Sometimes it is both necessary and proper to pay a person to participate in a clinical trial, of a drug or some other medical intervention, or a data-collection study, or something else that involves people. An article in this week’s New England Journal of Medicine reviews many of the relevant ethical issues.
A link to the article is here. Correction to initial post: subscription or purchase does appear required.
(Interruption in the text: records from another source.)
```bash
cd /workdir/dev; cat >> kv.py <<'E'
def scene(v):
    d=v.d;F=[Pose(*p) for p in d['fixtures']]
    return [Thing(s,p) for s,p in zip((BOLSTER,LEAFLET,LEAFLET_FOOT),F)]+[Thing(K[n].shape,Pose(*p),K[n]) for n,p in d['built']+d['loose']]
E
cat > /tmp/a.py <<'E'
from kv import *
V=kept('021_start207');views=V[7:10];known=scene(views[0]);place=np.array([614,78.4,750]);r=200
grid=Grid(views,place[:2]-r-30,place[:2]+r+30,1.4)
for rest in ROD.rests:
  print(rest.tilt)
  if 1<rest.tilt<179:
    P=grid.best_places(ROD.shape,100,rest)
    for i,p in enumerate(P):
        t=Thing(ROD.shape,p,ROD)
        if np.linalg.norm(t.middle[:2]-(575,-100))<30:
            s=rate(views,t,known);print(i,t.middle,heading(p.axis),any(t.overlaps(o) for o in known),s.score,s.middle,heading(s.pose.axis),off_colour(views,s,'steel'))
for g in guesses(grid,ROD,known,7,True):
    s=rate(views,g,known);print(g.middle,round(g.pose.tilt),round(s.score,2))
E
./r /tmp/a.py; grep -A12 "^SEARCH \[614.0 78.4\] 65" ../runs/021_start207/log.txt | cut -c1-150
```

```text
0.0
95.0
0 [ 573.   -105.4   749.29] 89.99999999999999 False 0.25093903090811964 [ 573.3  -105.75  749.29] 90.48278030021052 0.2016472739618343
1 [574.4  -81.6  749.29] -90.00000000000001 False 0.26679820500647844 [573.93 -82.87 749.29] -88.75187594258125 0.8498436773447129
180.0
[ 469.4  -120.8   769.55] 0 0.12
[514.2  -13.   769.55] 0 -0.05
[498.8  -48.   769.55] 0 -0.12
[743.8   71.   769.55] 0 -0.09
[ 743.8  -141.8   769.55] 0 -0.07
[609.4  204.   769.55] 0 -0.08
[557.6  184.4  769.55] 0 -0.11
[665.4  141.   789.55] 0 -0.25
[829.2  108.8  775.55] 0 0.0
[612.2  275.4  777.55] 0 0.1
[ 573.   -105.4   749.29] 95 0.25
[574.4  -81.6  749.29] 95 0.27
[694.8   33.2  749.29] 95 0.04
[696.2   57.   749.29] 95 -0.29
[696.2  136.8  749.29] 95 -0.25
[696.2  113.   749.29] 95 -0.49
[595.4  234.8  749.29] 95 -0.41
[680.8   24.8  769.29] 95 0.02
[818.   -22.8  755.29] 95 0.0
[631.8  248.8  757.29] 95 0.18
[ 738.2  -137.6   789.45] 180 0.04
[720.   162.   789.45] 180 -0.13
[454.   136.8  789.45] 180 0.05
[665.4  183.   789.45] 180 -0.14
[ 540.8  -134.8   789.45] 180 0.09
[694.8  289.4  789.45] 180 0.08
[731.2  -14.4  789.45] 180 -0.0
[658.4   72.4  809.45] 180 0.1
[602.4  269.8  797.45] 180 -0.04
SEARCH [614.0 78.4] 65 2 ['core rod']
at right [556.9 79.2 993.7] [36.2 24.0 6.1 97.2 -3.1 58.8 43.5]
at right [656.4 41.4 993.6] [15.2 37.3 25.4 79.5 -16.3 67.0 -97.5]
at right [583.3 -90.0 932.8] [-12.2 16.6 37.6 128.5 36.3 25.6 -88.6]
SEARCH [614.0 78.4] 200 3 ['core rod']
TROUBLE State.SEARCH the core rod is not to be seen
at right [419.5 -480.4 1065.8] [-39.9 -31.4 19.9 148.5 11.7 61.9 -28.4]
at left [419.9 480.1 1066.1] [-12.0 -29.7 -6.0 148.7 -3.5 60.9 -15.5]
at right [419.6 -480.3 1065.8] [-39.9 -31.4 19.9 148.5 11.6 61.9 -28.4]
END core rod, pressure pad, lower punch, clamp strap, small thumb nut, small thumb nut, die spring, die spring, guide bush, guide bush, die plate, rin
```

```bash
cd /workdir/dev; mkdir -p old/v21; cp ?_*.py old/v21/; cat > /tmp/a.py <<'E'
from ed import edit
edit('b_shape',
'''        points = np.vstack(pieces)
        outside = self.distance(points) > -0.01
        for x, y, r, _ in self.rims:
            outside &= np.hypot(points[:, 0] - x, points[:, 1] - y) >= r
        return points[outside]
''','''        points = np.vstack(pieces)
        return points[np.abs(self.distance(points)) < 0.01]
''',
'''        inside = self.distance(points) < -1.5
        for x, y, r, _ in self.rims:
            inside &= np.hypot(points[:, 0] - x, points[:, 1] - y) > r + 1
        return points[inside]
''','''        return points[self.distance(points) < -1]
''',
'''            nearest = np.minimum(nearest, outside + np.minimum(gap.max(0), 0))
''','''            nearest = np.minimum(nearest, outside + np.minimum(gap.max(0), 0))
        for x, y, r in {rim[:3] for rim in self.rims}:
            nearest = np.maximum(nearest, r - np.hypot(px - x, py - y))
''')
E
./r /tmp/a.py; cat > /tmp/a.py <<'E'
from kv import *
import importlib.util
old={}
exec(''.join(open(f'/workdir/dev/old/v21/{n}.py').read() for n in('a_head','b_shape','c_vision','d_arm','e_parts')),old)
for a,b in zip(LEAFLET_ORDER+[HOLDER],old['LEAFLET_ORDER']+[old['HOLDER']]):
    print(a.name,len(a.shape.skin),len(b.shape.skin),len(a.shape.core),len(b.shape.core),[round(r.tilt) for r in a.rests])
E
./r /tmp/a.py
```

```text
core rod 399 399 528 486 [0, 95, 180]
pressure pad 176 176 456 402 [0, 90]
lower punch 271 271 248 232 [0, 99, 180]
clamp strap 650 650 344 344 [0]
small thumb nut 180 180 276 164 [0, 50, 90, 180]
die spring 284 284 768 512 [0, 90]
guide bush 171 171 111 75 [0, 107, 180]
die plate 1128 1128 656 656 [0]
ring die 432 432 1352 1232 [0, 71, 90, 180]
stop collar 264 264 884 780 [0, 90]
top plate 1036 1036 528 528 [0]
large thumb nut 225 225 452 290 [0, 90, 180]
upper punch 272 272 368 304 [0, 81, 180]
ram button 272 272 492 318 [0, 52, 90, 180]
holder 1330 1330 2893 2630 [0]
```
Why pay somebody to be in a trial? The main reasons are to reimburse them for unavoidable expenses, to compensate them for time that would not otherwise be required in the course of standard medical care or normal life, and, indeed, to get them to participate in the first place. In cancer medicine, where I’ve worked, the subjects are cancer patients who are generally not paid to participate; they usually are willing to do so in the hope of possible benefit, plus, often, a sense of altruism. But most drugs have their first human testing in healthy volunteers, to begin to identify potential safety concerns and understand how, and how rapidly, the drug is eliminated from the body. In those cases, the research subjects are almost always paid, sometimes substantially.
Such payments are not necessarily unethical, as long as they are not too big. If they are, then they could create an undue influence to participate. That would upset the balance of benefits and risks and compromise true informed consent. By well-accepted ethical standards for research on human subjects—many of which are codified in regulation—the risks to human subjects must not be excessive, must be avoided or mitigated to the extent reasonably possible and commensurate with the goals of the research, and must not exceed the foreseeable benefits of the research, either to the individual subject or to society overall (e.g., in the form of important medical knowledge), or both.
Payment to a subject is not considered a benefit in and of itself, but should be “neutral” to the benefit/risk assessment.
There’s no hard and fast rule about paying subjects—no single standard “fee schedule,” so to speak. Rather, each ethics board reviewing a study must also review and approve the amount and timing of payments to subjects. Again, such payments should be high enough to respect the subject’s contribution to the research, but not too high so as to give them incentive to participate when maybe they should not. Also, it’s a general principle that payment should be in installments; generally, no more than 10-15% of the total should be held back to the very end of the study. Why this last point? Because it’s also a principle that subjects can opt out of a study at any time, but if they think “I have to stay in to the bitter end to get paid,” that could pressure them too much.
Note, BTW, that such pressure is not the same as coercion, which by definition involves a threat, and does not apply to this payment question.
Also, payments must be appropriate so that subjects don’t get a wrong idea about the potential value or efficacy of an experimental drug, or that they might be induced to try to be in more than one study at once. You might be surprised how significant that last risk is. In my past IRB work, we just to worry about “professional subjects” who make some level of living by going from one research study to another. More than one at once means getting two or more drugs at once that probably ought not to be combined, willy-nilly.
And of course, the potential for economic exploitation of low-income individuals must also be considered and respected.
The NEJM article really doesn’t break new ground but is a helpful review for those interested in essential research ethics. The FDA has also provided guidance, which can be reviewed here.